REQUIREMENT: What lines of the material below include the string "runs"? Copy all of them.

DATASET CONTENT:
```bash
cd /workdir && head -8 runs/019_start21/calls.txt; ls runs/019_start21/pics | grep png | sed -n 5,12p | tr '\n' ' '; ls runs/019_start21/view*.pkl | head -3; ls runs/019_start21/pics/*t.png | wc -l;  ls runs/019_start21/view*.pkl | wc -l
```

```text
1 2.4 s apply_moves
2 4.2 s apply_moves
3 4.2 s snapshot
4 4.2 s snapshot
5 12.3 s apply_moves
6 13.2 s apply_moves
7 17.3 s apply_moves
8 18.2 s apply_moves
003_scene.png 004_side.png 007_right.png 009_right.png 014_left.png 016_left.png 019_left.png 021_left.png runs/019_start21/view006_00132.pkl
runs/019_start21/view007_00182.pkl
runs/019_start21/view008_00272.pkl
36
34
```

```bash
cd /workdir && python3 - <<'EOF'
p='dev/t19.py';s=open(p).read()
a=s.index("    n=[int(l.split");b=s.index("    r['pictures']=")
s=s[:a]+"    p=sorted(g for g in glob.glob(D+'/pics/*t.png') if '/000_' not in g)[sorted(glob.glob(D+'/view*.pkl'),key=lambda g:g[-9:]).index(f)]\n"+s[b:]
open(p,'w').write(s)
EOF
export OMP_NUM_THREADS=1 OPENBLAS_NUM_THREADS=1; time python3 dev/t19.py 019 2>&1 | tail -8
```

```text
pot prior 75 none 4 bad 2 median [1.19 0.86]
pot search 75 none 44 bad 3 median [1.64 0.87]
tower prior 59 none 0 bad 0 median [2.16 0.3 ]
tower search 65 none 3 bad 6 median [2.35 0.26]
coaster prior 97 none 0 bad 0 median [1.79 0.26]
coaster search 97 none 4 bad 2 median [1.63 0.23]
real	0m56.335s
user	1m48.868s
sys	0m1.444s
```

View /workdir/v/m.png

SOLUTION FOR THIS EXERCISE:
cd /workdir && head -8 runs/019_start21/calls.txt; ls runs/019_start21/pics | grep png | sed -n 5,12p | tr '\n' ' '; ls runs/019_start21/view*.pkl | head -3; ls runs/019_start21/pics/*t.png | wc -l;  ls runs/019_start21/view*.pkl | wc -l
003_scene.png 004_side.png 007_right.png 009_right.png 014_left.png 016_left.png 019_left.png 021_left.png runs/019_start21/view006_00132.pkl
runs/019_start21/view007_00182.pkl
runs/019_start21/view008_00272.pkl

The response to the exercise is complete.